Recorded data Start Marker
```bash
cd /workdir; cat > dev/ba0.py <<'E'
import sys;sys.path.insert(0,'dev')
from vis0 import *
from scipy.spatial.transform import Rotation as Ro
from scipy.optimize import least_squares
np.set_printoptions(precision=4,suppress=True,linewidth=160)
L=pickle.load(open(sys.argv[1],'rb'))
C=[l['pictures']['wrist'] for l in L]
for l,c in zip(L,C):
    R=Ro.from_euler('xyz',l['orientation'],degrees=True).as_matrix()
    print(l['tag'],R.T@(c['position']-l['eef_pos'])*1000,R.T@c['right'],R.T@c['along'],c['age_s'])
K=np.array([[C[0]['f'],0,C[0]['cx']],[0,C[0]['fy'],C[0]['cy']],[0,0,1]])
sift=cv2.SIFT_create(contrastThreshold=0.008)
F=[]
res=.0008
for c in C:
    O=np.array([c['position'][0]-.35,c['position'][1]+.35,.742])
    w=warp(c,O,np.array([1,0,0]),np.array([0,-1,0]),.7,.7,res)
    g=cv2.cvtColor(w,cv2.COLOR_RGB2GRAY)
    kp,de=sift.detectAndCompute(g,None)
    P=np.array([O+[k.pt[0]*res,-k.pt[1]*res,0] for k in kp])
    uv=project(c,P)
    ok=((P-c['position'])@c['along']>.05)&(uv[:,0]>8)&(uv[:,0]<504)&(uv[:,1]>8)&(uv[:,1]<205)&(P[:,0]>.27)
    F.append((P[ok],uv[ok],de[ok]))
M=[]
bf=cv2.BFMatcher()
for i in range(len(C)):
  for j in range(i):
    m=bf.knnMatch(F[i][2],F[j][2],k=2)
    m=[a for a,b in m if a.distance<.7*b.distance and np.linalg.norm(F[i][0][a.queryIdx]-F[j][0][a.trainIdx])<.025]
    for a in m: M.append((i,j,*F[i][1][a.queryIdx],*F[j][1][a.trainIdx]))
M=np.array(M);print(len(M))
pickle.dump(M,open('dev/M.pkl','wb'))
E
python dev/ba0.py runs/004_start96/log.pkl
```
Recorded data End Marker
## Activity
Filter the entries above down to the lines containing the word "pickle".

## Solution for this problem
L=pickle.load(open(sys.argv[1],'rb'))
pickle.dump(M,open('dev/M.pkl','wb'))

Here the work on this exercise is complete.